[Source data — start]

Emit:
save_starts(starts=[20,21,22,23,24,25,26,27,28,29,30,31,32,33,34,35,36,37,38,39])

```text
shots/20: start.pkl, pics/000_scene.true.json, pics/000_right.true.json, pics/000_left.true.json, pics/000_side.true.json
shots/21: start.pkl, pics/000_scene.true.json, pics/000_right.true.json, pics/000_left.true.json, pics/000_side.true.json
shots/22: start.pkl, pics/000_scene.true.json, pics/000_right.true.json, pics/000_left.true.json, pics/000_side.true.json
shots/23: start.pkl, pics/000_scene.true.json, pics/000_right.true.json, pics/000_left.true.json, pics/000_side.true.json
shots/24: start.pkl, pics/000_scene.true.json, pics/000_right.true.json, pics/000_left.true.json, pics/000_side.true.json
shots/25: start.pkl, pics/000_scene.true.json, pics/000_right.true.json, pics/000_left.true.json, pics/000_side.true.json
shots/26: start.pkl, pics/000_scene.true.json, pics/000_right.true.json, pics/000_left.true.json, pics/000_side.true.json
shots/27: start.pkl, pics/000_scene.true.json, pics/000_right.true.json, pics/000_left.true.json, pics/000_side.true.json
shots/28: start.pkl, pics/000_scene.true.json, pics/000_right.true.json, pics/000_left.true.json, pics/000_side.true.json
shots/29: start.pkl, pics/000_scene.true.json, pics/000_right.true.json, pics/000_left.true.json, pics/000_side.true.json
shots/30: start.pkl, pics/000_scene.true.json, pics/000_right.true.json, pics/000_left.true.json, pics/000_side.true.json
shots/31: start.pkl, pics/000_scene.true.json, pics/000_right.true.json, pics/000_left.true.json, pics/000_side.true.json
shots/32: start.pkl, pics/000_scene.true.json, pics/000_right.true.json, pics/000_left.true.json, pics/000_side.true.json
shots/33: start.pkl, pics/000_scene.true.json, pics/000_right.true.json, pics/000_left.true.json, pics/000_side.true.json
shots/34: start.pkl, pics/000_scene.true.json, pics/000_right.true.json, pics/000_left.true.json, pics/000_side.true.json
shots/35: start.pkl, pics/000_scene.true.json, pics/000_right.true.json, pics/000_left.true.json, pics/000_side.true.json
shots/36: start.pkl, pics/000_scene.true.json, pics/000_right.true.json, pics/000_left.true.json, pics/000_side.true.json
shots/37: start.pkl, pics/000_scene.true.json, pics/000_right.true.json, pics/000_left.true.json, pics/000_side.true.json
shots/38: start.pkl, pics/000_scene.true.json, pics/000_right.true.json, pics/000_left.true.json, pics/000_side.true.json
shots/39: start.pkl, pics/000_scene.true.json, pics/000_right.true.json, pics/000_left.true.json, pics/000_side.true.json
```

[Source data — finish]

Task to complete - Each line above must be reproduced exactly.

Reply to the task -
Emit:
save_starts(starts=[20,21,22,23,24,25,26,27,28,29,30,31,32,33,34,35,36,37,38,39])

```text
shots/20: start.pkl, pics/000_scene.true.json, pics/000_right.true.json, pics/000_left.true.json, pics/000_side.true.json
shots/21: start.pkl, pics/000_scene.true.json, pics/000_right.true.json, pics/000_left.true.json, pics/000_side.true.json
shots/22: start.pkl, pics/000_scene.true.json, pics/000_right.true.json, pics/000_left.true.json, pics/000_side.true.json
shots/23: start.pkl, pics/000_scene.true.json, pics/000_right.true.json, pics/000_left.true.json, pics/000_side.true.json
shots/24: start.pkl, pics/000_scene.true.json, pics/000_right.true.json, pics/000_left.true.json, pics/000_side.true.json
shots/25: start.pkl, pics/000_scene.true.json, pics/000_right.true.json, pics/000_left.true.json, pics/000_side.true.json
shots/26: start.pkl, pics/000_scene.true.json, pics/000_right.true.json, pics/000_left.true.json, pics/000_side.true.json
shots/27: start.pkl, pics/000_scene.true.json, pics/000_right.true.json, pics/000_left.true.json, pics/000_side.true.json
shots/28: start.pkl, pics/000_scene.true.json, pics/000_right.true.json, pics/000_left.true.json, pics/000_side.true.json
shots/29: start.pkl, pics/000_scene.true.json, pics/000_right.true.json, pics/000_left.true.json, pics/000_side.true.json
shots/30: start.pkl, pics/000_scene.true.json, pics/000_right.true.json, pics/000_left.true.json, pics/000_side.true.json
shots/31: start.pkl, pics/000_scene.true.json, pics/000_right.true.json, pics/000_left.true.json, pics/000_side.true.json
shots/32: start.pkl, pics/000_scene.true.json, pics/000_right.true.json, pics/000_left.true.json, pics/000_side.true.json
shots/33: start.pkl, pics/000_scene.true.json, pics/000_right.true.json, pics/000_left.true.json, pics/000_side.true.json
shots/34: start.pkl, pics/000_scene.true.json, pics/000_right.true.json, pics/000_left.true.json, pics/000_side.true.json
shots/35: start.pkl, pics/000_scene.true.json, pics/000_right.true.json, pics/000_left.true.json, pics/000_side.true.json
shots/36: start.pkl, pics/000_scene.true.json, pics/000_right.true.json, pics/000_left.true.json, pics/000_side.true.json
shots/37: start.pkl, pics/000_scene.true.json, pics/000_right.true.json, pics/000_left.true.json, pics/000_side.true.json
shots/38: start.pkl, pics/000_scene.true.json, pics/000_right.true.json, pics/000_left.true.json, pics/000_side.true.json
shots/39: start.pkl, pics/000_scene.true.json, pics/000_right.true.json, pics/000_left.true.json, pics/000_side.true.json
```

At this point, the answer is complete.